En Orient, les survivants nestoriens transmirent leurs enseignements en Perse et dans d'autres régions de l'Empire byzantin et au-delà. Des communautés nestoriennes existaient le long de la route de la soie, en Chine et en Inde. Des vestiges d'enseignements hérétiques apparaissaient périodiquement et Constantinople procédait à des séries d'excommunications et de dénonciations. L'existence de ces communautés divergentes ainsi que d'autres problèmes finirent par contribuer à la création séparée du christianisme orthodoxe oriental. Les deux principales Églises se séparèrent en 1054 pour former le christianisme latin (l'Église catholique) et le christianisme orthodoxe.
De nombreux chrétiens modernes ont du mal à comprendre certains des détails les plus ésotériques de ces débats et pourquoi de tels arguments ont conduit à des condamnations et à des exécutions, mais dans le contexte historique de la manière dont le christianisme transformait l'Empire romain tardif, les enjeux étaient élevés ; les différences d'interprétation mettaient en péril le concept même de salut pour les chrétiens.
Lorsque les chrétiens commencèrent à élire des évêques (surveillants) dans leurs communautés, une innovation unique a fut ajoutée: ces évêques avaient le pouvoir de pardonner les péchés sur terre (d'après l'histoire de Matthieu où Jésus charge Pierre de ce rôle). Les évêques recevaient ce pouvoir par l'ordination, ou le sacrement de l'imposition des mains, qui traduisait spirituellement le pouvoir de Pierre à ses successeurs. Ce qui est devenu les sacrements (baptême, communion, rituels de mariage, etc.) était désormais placé sous l'autorité de l'évêque. Ce qui distinguait ces sacrements des autres rituels, c'était la croyance que l'esprit de Dieu était littéralement présent à ce moment-là. Les débats tournaient autour du problème de savoir si le fait d'accuser un évêque de ne pas suivre les prescriptions de l'Église impériale annulait les sacrements ou non.

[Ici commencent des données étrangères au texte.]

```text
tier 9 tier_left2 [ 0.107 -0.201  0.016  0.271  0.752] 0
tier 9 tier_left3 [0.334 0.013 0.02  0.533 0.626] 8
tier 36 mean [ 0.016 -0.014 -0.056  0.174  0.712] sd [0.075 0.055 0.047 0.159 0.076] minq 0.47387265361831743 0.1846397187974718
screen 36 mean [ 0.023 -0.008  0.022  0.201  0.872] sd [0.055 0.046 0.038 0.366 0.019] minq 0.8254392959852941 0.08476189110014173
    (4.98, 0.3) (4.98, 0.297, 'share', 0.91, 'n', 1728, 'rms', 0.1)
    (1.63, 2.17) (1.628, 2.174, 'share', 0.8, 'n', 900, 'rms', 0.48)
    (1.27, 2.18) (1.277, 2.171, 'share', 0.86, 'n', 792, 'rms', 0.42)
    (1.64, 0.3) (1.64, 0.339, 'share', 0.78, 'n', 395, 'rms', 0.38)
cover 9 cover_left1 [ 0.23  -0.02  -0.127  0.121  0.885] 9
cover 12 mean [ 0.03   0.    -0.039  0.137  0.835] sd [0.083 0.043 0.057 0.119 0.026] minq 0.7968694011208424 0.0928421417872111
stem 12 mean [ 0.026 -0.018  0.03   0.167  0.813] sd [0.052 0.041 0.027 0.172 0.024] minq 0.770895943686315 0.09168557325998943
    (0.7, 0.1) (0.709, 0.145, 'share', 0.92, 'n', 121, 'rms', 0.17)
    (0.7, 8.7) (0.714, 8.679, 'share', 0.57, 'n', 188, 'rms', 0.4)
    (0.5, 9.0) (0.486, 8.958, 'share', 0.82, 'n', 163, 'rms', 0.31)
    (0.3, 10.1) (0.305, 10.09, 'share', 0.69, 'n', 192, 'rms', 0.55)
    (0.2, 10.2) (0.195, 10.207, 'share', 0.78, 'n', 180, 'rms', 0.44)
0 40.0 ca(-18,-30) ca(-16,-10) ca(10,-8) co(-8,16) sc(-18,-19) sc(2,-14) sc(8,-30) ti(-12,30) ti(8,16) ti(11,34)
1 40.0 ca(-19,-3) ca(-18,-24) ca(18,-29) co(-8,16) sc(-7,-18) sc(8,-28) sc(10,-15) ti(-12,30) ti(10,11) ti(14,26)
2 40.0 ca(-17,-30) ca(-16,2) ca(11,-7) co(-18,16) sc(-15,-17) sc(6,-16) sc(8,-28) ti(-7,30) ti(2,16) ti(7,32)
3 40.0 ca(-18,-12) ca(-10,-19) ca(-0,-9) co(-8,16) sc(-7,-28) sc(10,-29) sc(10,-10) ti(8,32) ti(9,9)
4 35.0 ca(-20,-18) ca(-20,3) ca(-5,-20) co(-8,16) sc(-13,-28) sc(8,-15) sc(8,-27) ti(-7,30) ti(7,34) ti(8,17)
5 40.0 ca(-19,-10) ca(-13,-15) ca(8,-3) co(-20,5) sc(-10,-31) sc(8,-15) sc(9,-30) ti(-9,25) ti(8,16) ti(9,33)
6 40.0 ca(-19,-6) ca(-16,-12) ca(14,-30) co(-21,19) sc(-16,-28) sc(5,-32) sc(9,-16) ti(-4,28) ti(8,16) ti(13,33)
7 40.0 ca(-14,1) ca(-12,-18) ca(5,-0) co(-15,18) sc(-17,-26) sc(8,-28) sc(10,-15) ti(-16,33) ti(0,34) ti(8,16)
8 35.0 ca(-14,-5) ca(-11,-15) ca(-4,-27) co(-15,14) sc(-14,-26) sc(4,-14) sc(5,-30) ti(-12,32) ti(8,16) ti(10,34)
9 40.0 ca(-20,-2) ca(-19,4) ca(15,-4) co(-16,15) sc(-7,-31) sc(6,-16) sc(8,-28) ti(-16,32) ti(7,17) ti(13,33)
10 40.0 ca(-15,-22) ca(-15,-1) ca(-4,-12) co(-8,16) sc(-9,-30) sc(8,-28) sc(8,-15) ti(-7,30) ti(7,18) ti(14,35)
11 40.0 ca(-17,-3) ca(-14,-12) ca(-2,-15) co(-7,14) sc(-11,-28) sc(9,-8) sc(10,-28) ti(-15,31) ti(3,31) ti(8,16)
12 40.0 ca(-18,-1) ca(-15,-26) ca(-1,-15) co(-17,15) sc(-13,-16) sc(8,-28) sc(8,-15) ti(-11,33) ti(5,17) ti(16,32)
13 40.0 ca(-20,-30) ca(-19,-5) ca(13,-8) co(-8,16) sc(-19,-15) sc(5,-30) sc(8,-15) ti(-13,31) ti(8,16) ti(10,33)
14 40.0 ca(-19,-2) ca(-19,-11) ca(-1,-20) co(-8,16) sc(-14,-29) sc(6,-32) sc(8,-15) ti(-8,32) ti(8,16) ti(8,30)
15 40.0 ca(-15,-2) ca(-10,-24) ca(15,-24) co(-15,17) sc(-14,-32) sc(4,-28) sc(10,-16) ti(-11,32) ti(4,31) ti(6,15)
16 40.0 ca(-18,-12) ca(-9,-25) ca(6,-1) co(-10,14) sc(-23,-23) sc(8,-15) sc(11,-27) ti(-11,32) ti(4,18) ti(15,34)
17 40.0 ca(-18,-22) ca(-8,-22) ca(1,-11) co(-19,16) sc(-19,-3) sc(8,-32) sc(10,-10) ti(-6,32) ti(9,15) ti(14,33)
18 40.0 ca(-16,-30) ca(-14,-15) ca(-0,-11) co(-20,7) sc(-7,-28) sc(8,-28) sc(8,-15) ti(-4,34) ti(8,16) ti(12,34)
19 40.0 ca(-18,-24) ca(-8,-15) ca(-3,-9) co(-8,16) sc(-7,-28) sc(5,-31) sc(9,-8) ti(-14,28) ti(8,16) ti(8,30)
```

Au IIe siècle de notre ère, les chrétiens avaient inventé les concepts d'orthodoxie ("croyances correctes") et d'hérésie (du grec haeresis, "école de pensée"), qui désignait tout ce qui différait de leur point de vue. Lorsque Constantin Ier se convertit, il devint à la fois chef de l'Empire romain et de l'Église. Quiconque s'opposait désormais aux croyances chrétiennes de l'empereur était un hérétique, ce qui signifie qu'il était coupable de trahison. Hier comme aujourd'hui, les interprétations étaient cruciales pour les relations entre l'Église et l'État. Toute la littérature de cette période était écrite par l'élite, la classe supérieure et les chrétiens éduqués. On ne sait pas comment ces enseignements étaient lus ou compris par la majorité des chrétiens sans instruction, mais les chrétiens moyens durent être pris dans les nombreux coups d'État et guerres civiles résultant de ces débats, au sein des différentes armées d'empereurs et d'évêques rivaux.